I imagine that looking through the lens of the camera, the bleakness of the landscape gets you halfway to that dystopian feeling you need.

Yeah, and I guess to me, I guess it is dystopian in a way, but, you know, it’s not post-apocalyptic in any way, and that’s important to me. Because it’s not some supernatural event or nuclear explosion, or something that doesn’t feel close at hand. It’s an environmental disaster that’s as naturally occurring as it is sort of manmade, and the consequences of all of that stuff and the decisions that people have made that have sort of gotten us to that moment. And really extrapolating a political landscape that’s very much based on what’s going on today. And I think that’s a real tradition inside the Spaghetti Westerns is dealing with a contemporary, political issue or issues and playing them out in a heightened, storybook context that’s more good and evil, in a way.



When you grow up with a family in the entertainment business, you tend to go one of two ways: You don’t want anything to do with it and choose to do something totally different, or you want to embrace it and walk directly into it. When did you know that becoming a filmmaker was the path you wanted to go down?
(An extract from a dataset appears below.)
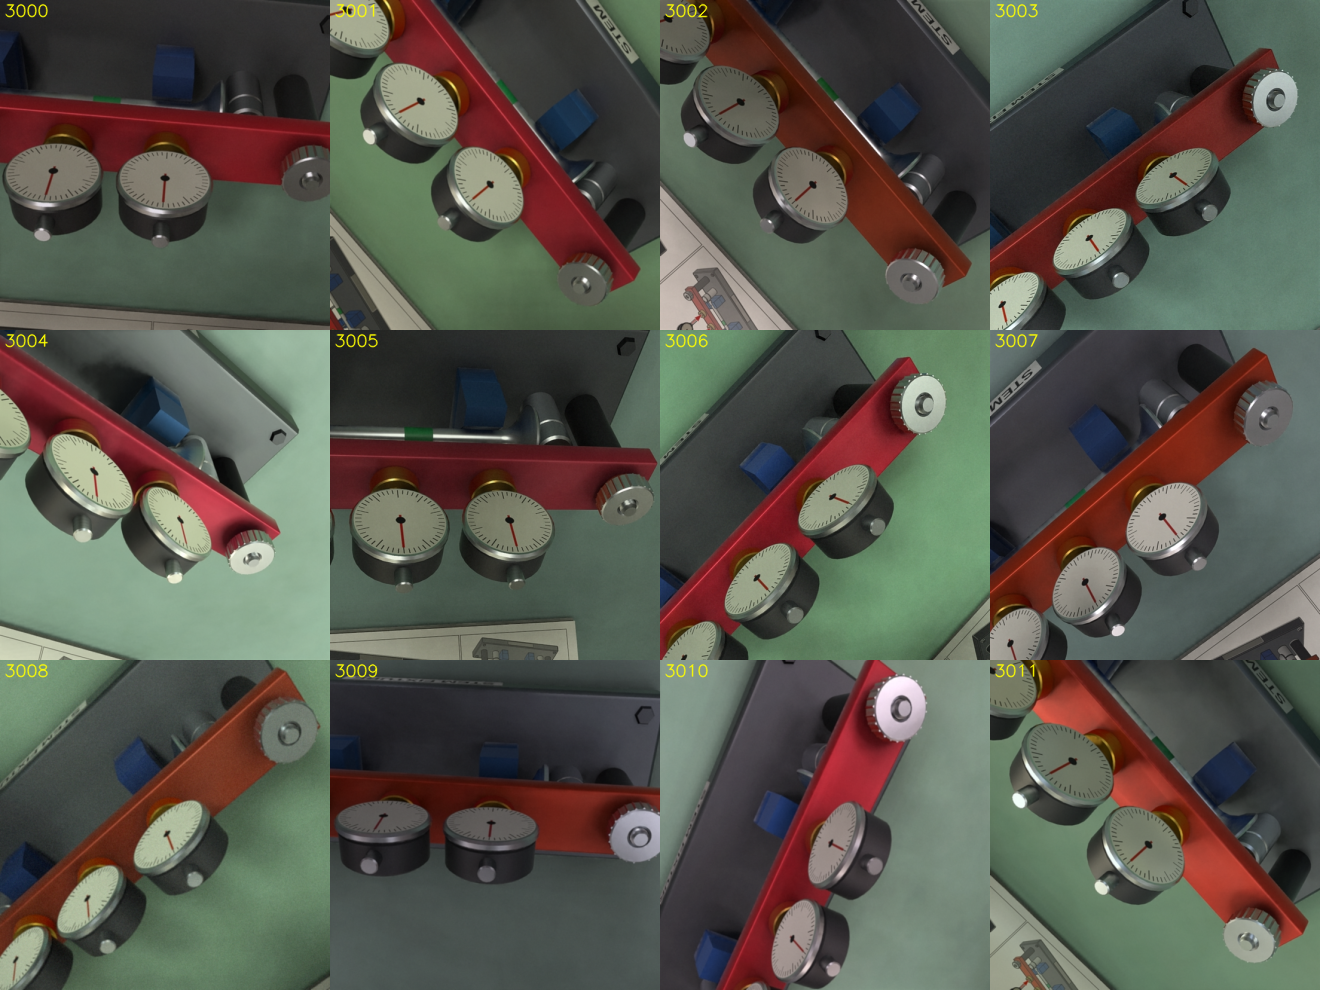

I think actually being a filmmaker came in my later teens. What I was very interested in – starting maybe at nine or ten or eleven – what I was very into were special effects. So I wanted to be like Rick Baker or Dick Smith. Sort of like a creature creator and monster makeup and that sort of stuff, but I had no aptitude for it. I couldn’t draw. I couldn’t sculpt well at all. And Dick Smith – you know, in the back of Fangoria magazine, when I was a kid, you could do this mail-away class, and I sent all these examples of my work, things I’d sculpted and rubber-latex masks and stuff, and I got this letter back from Dick Smith, or somebody at the school, saying, “You’re nowhere near ready to be part of our mail-away class, let alone the class.” And I think all that did was it got me into making these shorts that showcased the effects – the decapitated head and all those sorts of things, and that was the beginning of it. Then I had a teacher in high school that introduced me to a whole different kind of movies, and that I think was when the hook was really set, much later on.

Given that you grew up around people who do this for a living, who did you meet along the way that really inspired you – someone that you got a personal encounter with that was able to help you stay the course in what you wanted to do?

Well, Gwyneth made a movie with Paul [Thomas] Anderson – her first movie, Hard Eight – and meeting him, when he was sort of meeting her for that movie, and then we became friends and he really helped me with my first short film, sort of getting that all finished. And I worked on Hard Eight, which at the time was called Sydney, and he was just a very generous guy in general with his time and knowledge and stuff. And he was very young at the time, too, I was 19 and he was probably in his mid-20s. And I made my first short film, and he was very helpful with finishing it. He was sort of the gold standard of somebody who was getting unusual work made, and obviously he’s consistently done that.

Young Ones is playing in select theaters and On Demand.